3.1 The representative of Brazil argued that by introducing a 7 per cent tariff rate on imports of unroasted, non-decaffeinated coffee of the "unwashed Arabica" and Robusta groups, while affording duty-free treatment to coffee of other groups, the new Spanish tariff régime was discriminatory against Brazil, which exports mainly "unwashed Arabica", but also Robusta coffee, and therefore was in violation of Article I:1 of the General Agreement, according to which:

"... any advantage, favour, privilege or immunity granted by any contracting party to any product originating in ... any other country shall be accorded immediately and unconditionally to the like product originating in ... the territories of all other contracting parties."

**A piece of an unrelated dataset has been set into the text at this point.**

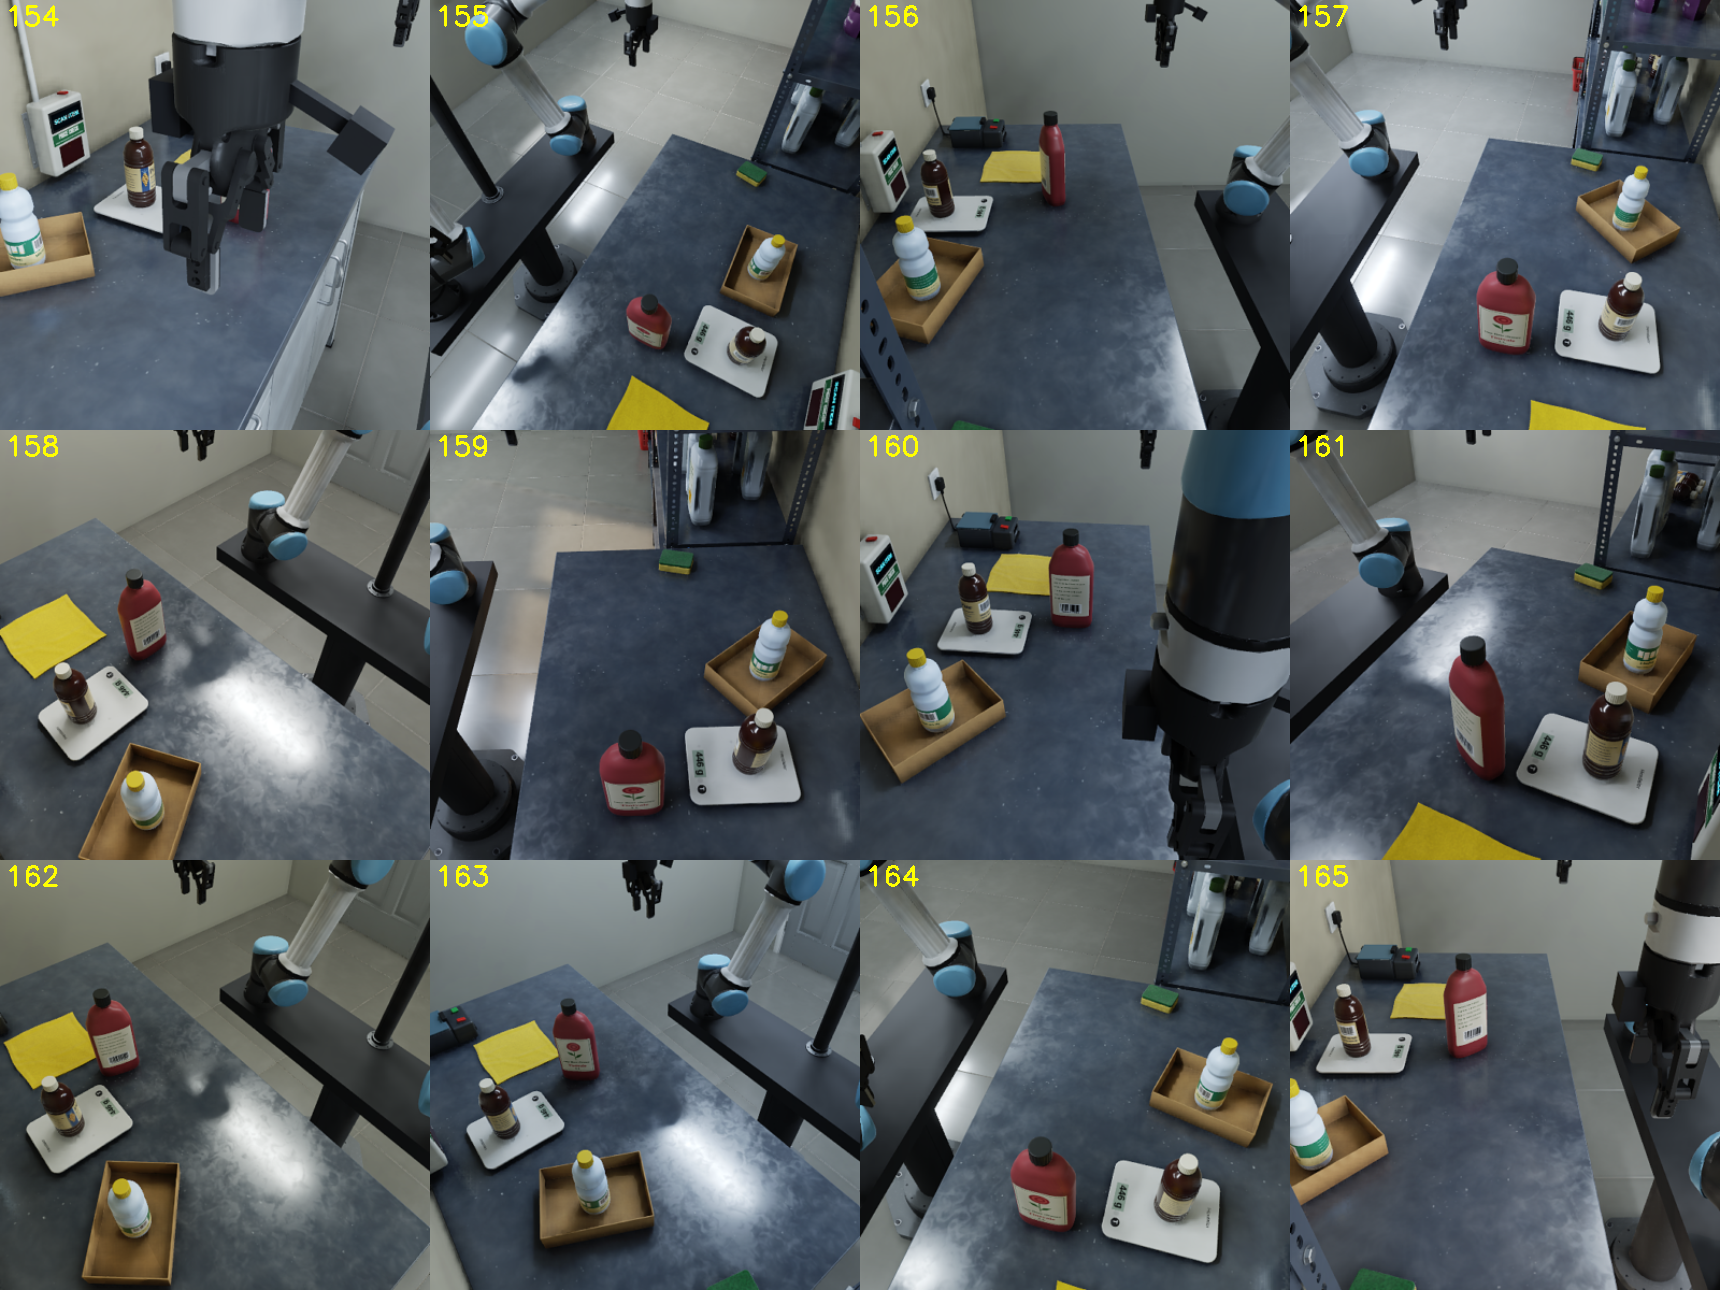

3.2 In this connection, he noted that, as did Spain herself under her previous tariff régime, no other contracting party discriminated in its customs tariff as between "types" or as among "groups" of coffee.

3.3 The representative of Spain, stressed that no contracting party was obliged to retain either its tariff structure, or its duties, applicable to the importation of products which have not been bound. He recalled that the Brussels nomenclature adopted by Spain did specify tariff headings but left it to each country to establish, if it is so wished, sub-headings within these headings. Accordingly, the Spanish authorities had the right to establish within a given heading the sub-divisions which were most suited to the characteristics of Spain's foreign trade, while respecting, as Spain has done on many occasions, the bound duties previously negotiated.2 The classification criterion adopted was based on classifications made by international organizations, specifically the International Coffee Organization (ICO).

3.4 In order to ascertain the coverage of Article I:1 it was necessary, in the view of the Spanish representative, to consider two aspects in detail: (a) meaning of the term "like products", and (b) existence of any preference or pretermission in respect of a country as a consequence of the new structure of heading No. 09.01.A.1 of the Spanish tariff. The Spanish authorities continued to hold that, in their judgment, the provisions of the Royal Decree 1764/79 were fully compatible with the obligations assumed by Spain under the General Agreement, and in particular Article I:1 thereof.

These authorities furnished photocopies of importing licences in Spain, issued after 1 March 1980, which evidenced that the new tariff classification was applied according to the nature of products, and completely independently of the country of origin. In particular, these licences evidenced that Brazilian "washed" coffee was imported into Spain free of duty.

"Like products"

3.5 Recalling that in some past GATT cases it had been suggested that "like products" were all the products falling within the same tariff heading, the representative of Spain did not agree with that opinion. In his view, this interpretation could lead to serious mistakes, given that products falling within one and the same tariff heading could be unlike and clearly different, as for example: (i) in the case of all the residual tariff headings ("other products not specified"), covering a large number of heterogeneous products, and (ii) headings including homogeneous products where in many instances these were not "like products" (i.e. CCCN heading No. 15.07 including all kinds of vegetable oils; CCCN heading No. 22.05 including all wines, etc.).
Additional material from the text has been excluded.